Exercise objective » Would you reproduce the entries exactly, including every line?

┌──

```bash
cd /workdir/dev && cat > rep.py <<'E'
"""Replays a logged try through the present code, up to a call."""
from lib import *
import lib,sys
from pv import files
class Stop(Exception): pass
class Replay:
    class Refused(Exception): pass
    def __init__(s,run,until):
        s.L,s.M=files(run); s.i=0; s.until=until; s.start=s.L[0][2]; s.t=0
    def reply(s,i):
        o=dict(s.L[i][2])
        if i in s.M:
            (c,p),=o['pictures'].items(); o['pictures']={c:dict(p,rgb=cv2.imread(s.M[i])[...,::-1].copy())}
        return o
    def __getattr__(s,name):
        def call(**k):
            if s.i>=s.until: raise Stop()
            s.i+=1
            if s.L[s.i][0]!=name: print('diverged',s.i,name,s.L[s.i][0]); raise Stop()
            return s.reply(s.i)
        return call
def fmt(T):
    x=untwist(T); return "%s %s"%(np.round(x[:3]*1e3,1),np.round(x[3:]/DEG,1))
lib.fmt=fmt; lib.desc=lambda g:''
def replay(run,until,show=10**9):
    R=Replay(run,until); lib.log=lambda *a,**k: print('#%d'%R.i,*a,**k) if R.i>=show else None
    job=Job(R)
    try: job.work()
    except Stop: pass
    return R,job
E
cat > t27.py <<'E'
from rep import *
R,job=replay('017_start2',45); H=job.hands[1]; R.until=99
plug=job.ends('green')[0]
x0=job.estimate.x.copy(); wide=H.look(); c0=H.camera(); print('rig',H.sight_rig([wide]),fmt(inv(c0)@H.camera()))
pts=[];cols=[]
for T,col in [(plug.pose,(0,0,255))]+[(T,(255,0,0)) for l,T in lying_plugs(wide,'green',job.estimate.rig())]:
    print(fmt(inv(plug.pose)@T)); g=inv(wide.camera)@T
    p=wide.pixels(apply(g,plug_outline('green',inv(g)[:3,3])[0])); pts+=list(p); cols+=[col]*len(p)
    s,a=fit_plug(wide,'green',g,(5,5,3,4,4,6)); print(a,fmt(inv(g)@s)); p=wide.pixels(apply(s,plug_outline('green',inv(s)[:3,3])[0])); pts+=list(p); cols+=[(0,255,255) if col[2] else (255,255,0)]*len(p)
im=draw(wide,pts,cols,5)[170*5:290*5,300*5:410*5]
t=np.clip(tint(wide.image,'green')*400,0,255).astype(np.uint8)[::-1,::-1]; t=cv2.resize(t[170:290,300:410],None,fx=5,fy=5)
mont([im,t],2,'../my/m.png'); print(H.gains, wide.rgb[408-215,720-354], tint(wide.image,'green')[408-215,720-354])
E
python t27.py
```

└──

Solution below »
```bash
cd /workdir/dev && cat > rep.py <<'E'
"""Replays a logged try through the present code, up to a call."""
from lib import *
import lib,sys
from pv import files
class Stop(Exception): pass
class Replay:
    class Refused(Exception): pass
    def __init__(s,run,until):
        s.L,s.M=files(run); s.i=0; s.until=until; s.start=s.L[0][2]; s.t=0
    def reply(s,i):
        o=dict(s.L[i][2])
        if i in s.M:
            (c,p),=o['pictures'].items(); o['pictures']={c:dict(p,rgb=cv2.imread(s.M[i])[...,::-1].copy())}
        return o
    def __getattr__(s,name):
        def call(**k):
            if s.i>=s.until: raise Stop()
            s.i+=1
            if s.L[s.i][0]!=name: print('diverged',s.i,name,s.L[s.i][0]); raise Stop()
            return s.reply(s.i)
        return call
def fmt(T):
    x=untwist(T); return "%s %s"%(np.round(x[:3]*1e3,1),np.round(x[3:]/DEG,1))
lib.fmt=fmt; lib.desc=lambda g:''
def replay(run,until,show=10**9):
    R=Replay(run,until); lib.log=lambda *a,**k: print('#%d'%R.i,*a,**k) if R.i>=show else None
    job=Job(R)
    try: job.work()
    except Stop: pass
    return R,job
E
cat > t27.py <<'E'
from rep import *
R,job=replay('017_start2',45); H=job.hands[1]; R.until=99
plug=job.ends('green')[0]
x0=job.estimate.x.copy(); wide=H.look(); c0=H.camera(); print('rig',H.sight_rig([wide]),fmt(inv(c0)@H.camera()))
pts=[];cols=[]
for T,col in [(plug.pose,(0,0,255))]+[(T,(255,0,0)) for l,T in lying_plugs(wide,'green',job.estimate.rig())]:
    print(fmt(inv(plug.pose)@T)); g=inv(wide.camera)@T
    p=wide.pixels(apply(g,plug_outline('green',inv(g)[:3,3])[0])); pts+=list(p); cols+=[col]*len(p)
    s,a=fit_plug(wide,'green',g,(5,5,3,4,4,6)); print(a,fmt(inv(g)@s)); p=wide.pixels(apply(s,plug_outline('green',inv(s)[:3,3])[0])); pts+=list(p); cols+=[(0,255,255) if col[2] else (255,255,0)]*len(p)
im=draw(wide,pts,cols,5)[170*5:290*5,300*5:410*5]
t=np.clip(tint(wide.image,'green')*400,0,255).astype(np.uint8)[::-1,::-1]; t=cv2.resize(t[170:290,300:410],None,fx=5,fy=5)
mont([im,t],2,'../my/m.png'); print(H.gains, wide.rgb[408-215,720-354], tint(wide.image,'green')[408-215,720-354])
E
python t27.py
```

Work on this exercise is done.